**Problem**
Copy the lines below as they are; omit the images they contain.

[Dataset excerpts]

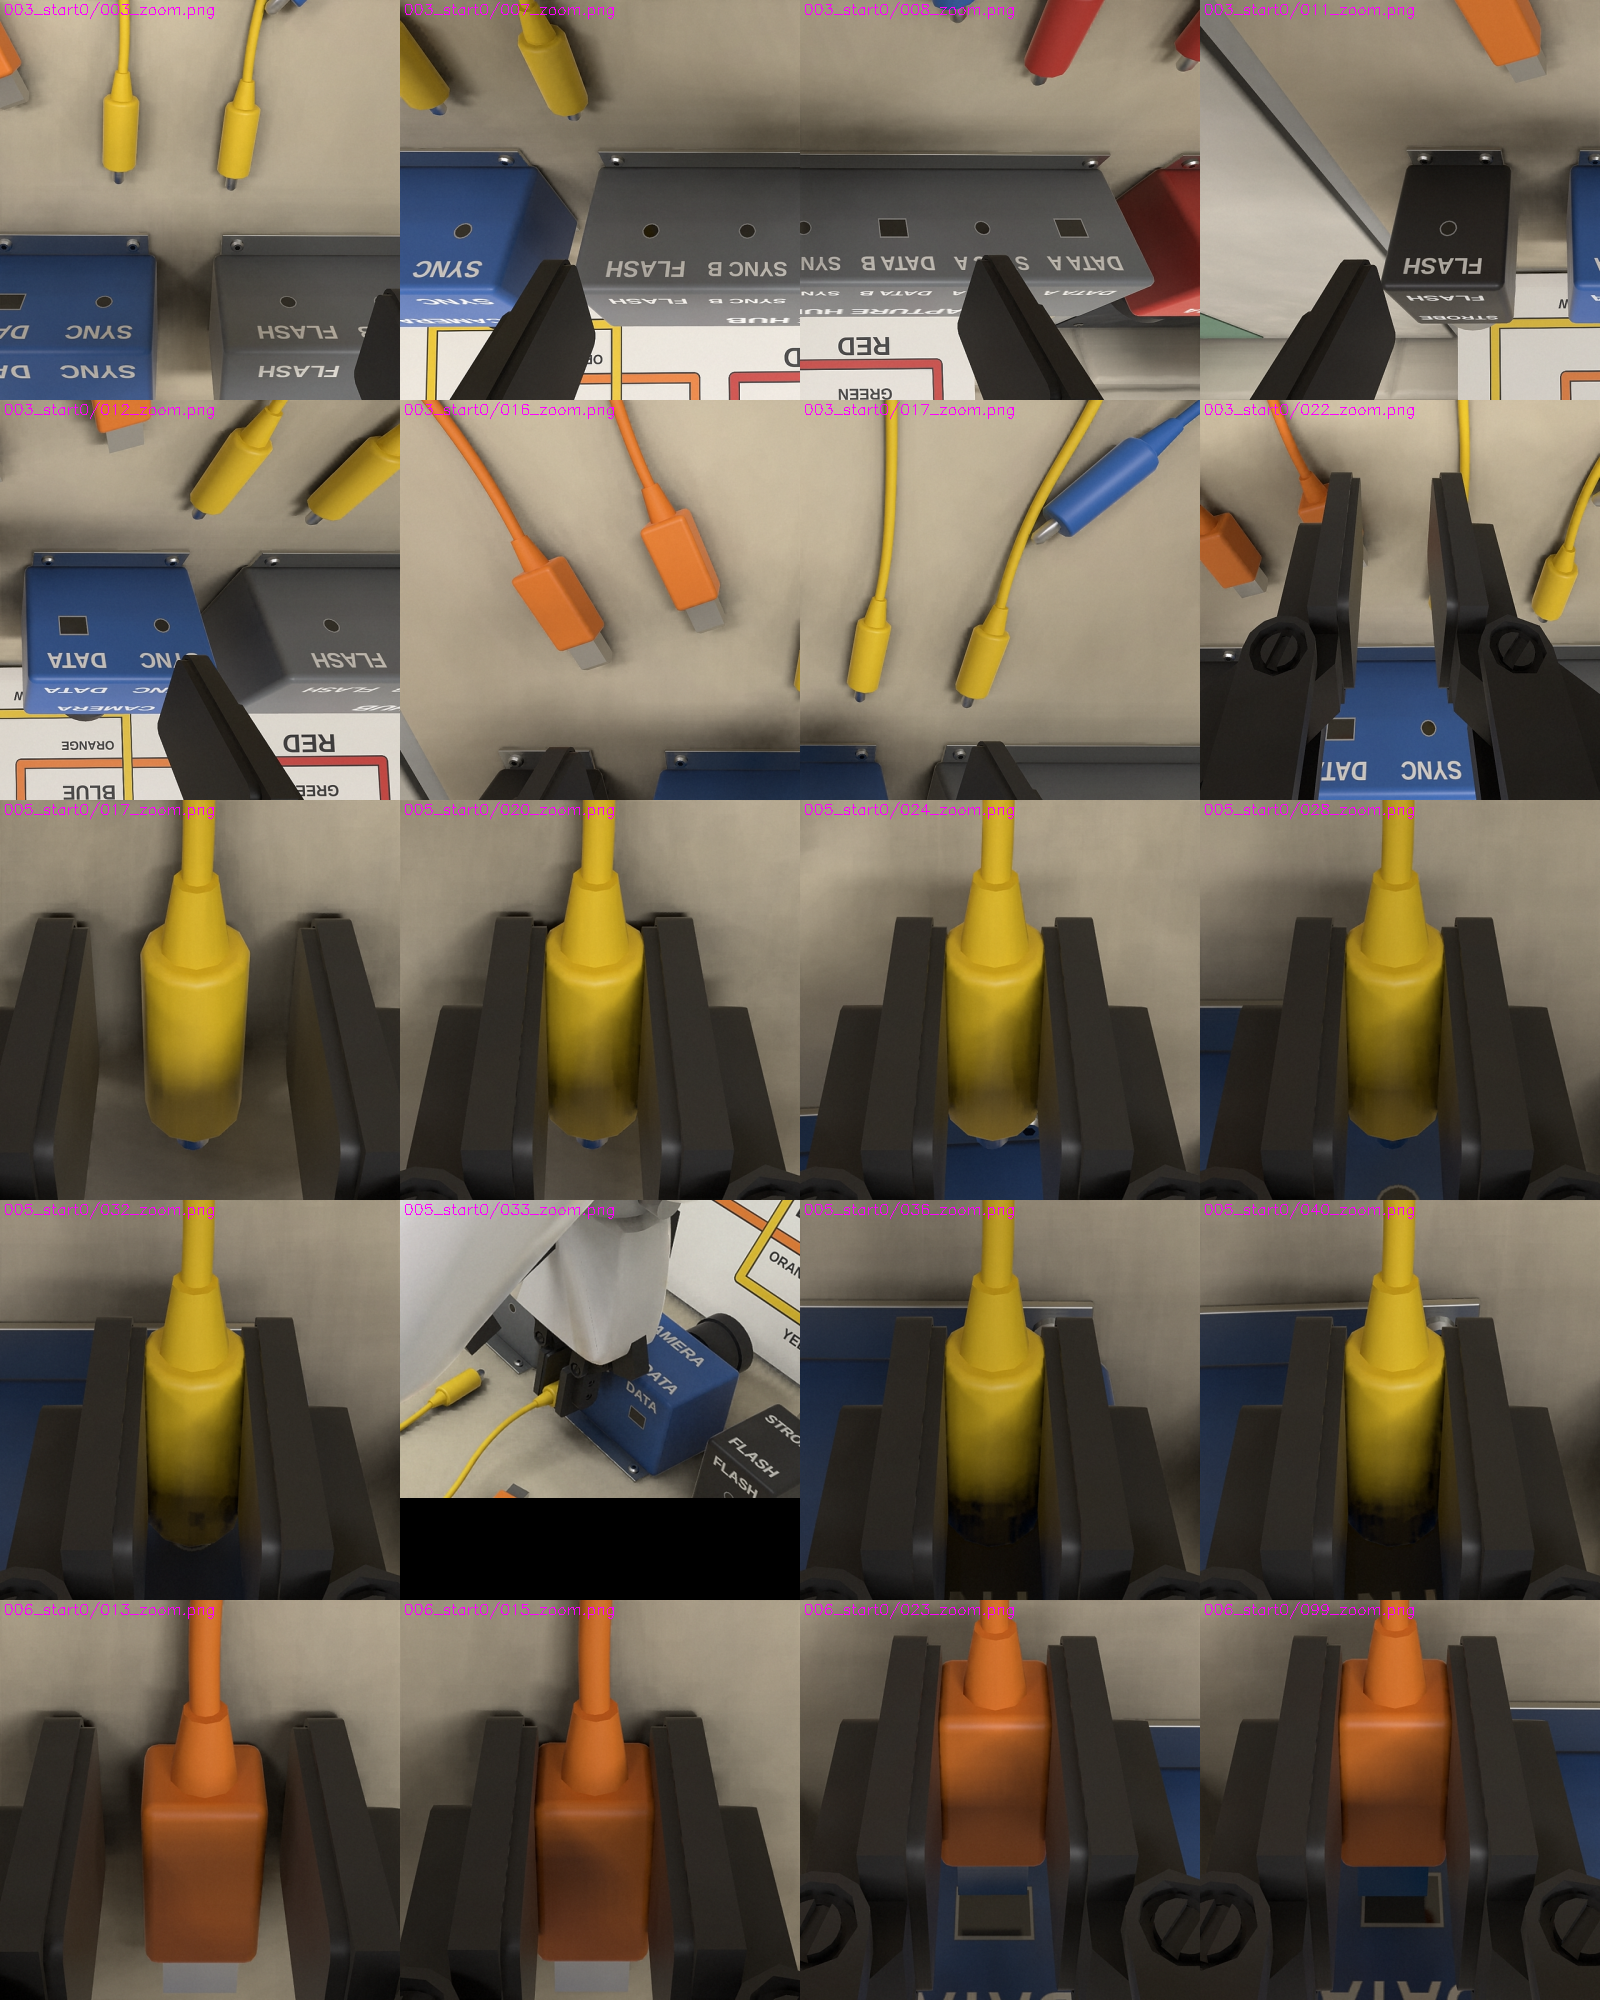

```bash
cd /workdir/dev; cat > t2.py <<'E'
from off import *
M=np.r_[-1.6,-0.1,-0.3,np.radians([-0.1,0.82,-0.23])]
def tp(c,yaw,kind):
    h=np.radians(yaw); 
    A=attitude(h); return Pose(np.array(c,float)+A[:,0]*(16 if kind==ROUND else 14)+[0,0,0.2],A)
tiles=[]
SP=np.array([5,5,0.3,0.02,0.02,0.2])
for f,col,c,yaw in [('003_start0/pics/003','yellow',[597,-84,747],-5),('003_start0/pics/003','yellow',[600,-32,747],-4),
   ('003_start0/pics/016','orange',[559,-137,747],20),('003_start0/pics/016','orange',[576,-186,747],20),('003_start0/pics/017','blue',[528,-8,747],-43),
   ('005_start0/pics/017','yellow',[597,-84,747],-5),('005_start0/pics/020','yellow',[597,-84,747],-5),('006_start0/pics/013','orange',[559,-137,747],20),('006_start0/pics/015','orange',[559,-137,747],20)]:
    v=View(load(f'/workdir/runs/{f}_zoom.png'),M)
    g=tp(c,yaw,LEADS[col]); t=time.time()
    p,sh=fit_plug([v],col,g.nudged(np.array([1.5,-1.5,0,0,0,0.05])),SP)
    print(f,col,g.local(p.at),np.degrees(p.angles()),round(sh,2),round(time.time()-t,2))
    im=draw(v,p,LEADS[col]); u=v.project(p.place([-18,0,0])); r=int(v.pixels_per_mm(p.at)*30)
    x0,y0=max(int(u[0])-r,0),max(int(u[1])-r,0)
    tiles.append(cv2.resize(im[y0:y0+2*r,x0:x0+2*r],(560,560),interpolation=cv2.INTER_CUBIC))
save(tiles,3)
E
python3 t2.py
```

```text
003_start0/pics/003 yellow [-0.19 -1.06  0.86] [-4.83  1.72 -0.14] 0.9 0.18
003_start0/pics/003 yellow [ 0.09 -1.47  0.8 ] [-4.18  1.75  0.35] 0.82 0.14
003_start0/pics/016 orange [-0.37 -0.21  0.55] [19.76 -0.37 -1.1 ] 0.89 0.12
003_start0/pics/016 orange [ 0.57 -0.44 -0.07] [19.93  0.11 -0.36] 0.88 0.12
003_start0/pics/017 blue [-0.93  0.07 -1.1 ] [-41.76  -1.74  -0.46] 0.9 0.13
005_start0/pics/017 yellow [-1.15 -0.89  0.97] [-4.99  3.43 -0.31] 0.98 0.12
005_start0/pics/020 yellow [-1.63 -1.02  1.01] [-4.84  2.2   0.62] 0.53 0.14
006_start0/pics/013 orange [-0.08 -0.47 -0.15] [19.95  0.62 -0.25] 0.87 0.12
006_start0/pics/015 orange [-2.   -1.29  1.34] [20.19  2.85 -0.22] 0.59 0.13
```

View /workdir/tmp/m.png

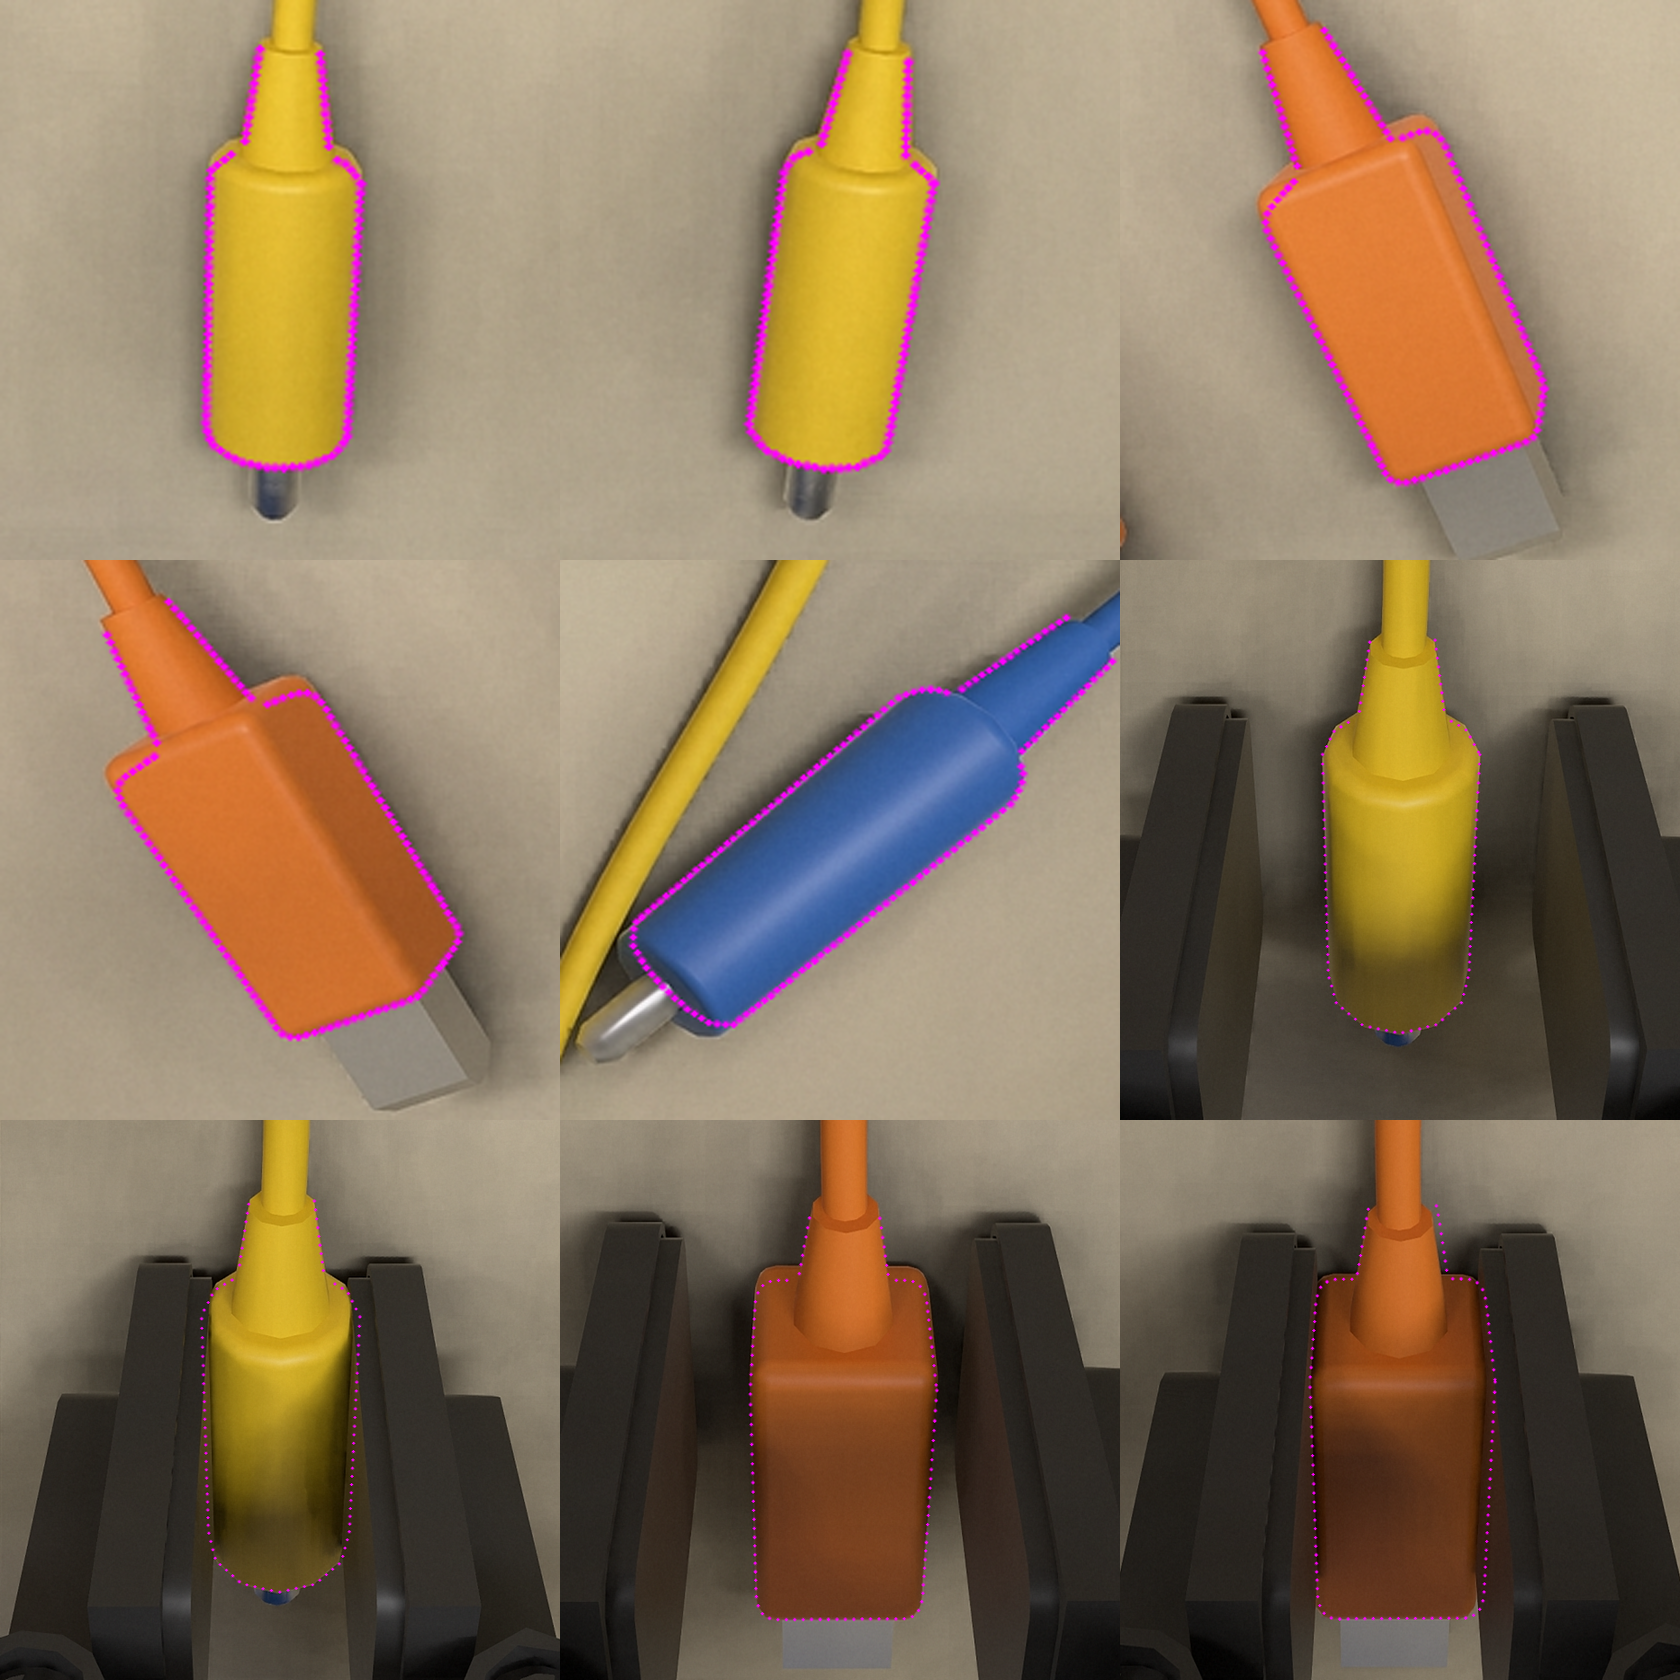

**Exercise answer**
```bash
cd /workdir/dev; cat > t2.py <<'E'
from off import *
M=np.r_[-1.6,-0.1,-0.3,np.radians([-0.1,0.82,-0.23])]
def tp(c,yaw,kind):
    h=np.radians(yaw); 
    A=attitude(h); return Pose(np.array(c,float)+A[:,0]*(16 if kind==ROUND else 14)+[0,0,0.2],A)
tiles=[]
SP=np.array([5,5,0.3,0.02,0.02,0.2])
for f,col,c,yaw in [('003_start0/pics/003','yellow',[597,-84,747],-5),('003_start0/pics/003','yellow',[600,-32,747],-4),
   ('003_start0/pics/016','orange',[559,-137,747],20),('003_start0/pics/016','orange',[576,-186,747],20),('003_start0/pics/017','blue',[528,-8,747],-43),
   ('005_start0/pics/017','yellow',[597,-84,747],-5),('005_start0/pics/020','yellow',[597,-84,747],-5),('006_start0/pics/013','orange',[559,-137,747],20),('006_start0/pics/015','orange',[559,-137,747],20)]:
    v=View(load(f'/workdir/runs/{f}_zoom.png'),M)
    g=tp(c,yaw,LEADS[col]); t=time.time()
    p,sh=fit_plug([v],col,g.nudged(np.array([1.5,-1.5,0,0,0,0.05])),SP)
    print(f,col,g.local(p.at),np.degrees(p.angles()),round(sh,2),round(time.time()-t,2))
    im=draw(v,p,LEADS[col]); u=v.project(p.place([-18,0,0])); r=int(v.pixels_per_mm(p.at)*30)
    x0,y0=max(int(u[0])-r,0),max(int(u[1])-r,0)
    tiles.append(cv2.resize(im[y0:y0+2*r,x0:x0+2*r],(560,560),interpolation=cv2.INTER_CUBIC))
save(tiles,3)
E
python3 t2.py
```

```text
003_start0/pics/003 yellow [-0.19 -1.06  0.86] [-4.83  1.72 -0.14] 0.9 0.18
003_start0/pics/003 yellow [ 0.09 -1.47  0.8 ] [-4.18  1.75  0.35] 0.82 0.14
003_start0/pics/016 orange [-0.37 -0.21  0.55] [19.76 -0.37 -1.1 ] 0.89 0.12
003_start0/pics/016 orange [ 0.57 -0.44 -0.07] [19.93  0.11 -0.36] 0.88 0.12
003_start0/pics/017 blue [-0.93  0.07 -1.1 ] [-41.76  -1.74  -0.46] 0.9 0.13
005_start0/pics/017 yellow [-1.15 -0.89  0.97] [-4.99  3.43 -0.31] 0.98 0.12
005_start0/pics/020 yellow [-1.63 -1.02  1.01] [-4.84  2.2   0.62] 0.53 0.14
006_start0/pics/013 orange [-0.08 -0.47 -0.15] [19.95  0.62 -0.25] 0.87 0.12
006_start0/pics/015 orange [-2.   -1.29  1.34] [20.19  2.85 -0.22] 0.59 0.13
```

View /workdir/tmp/m.png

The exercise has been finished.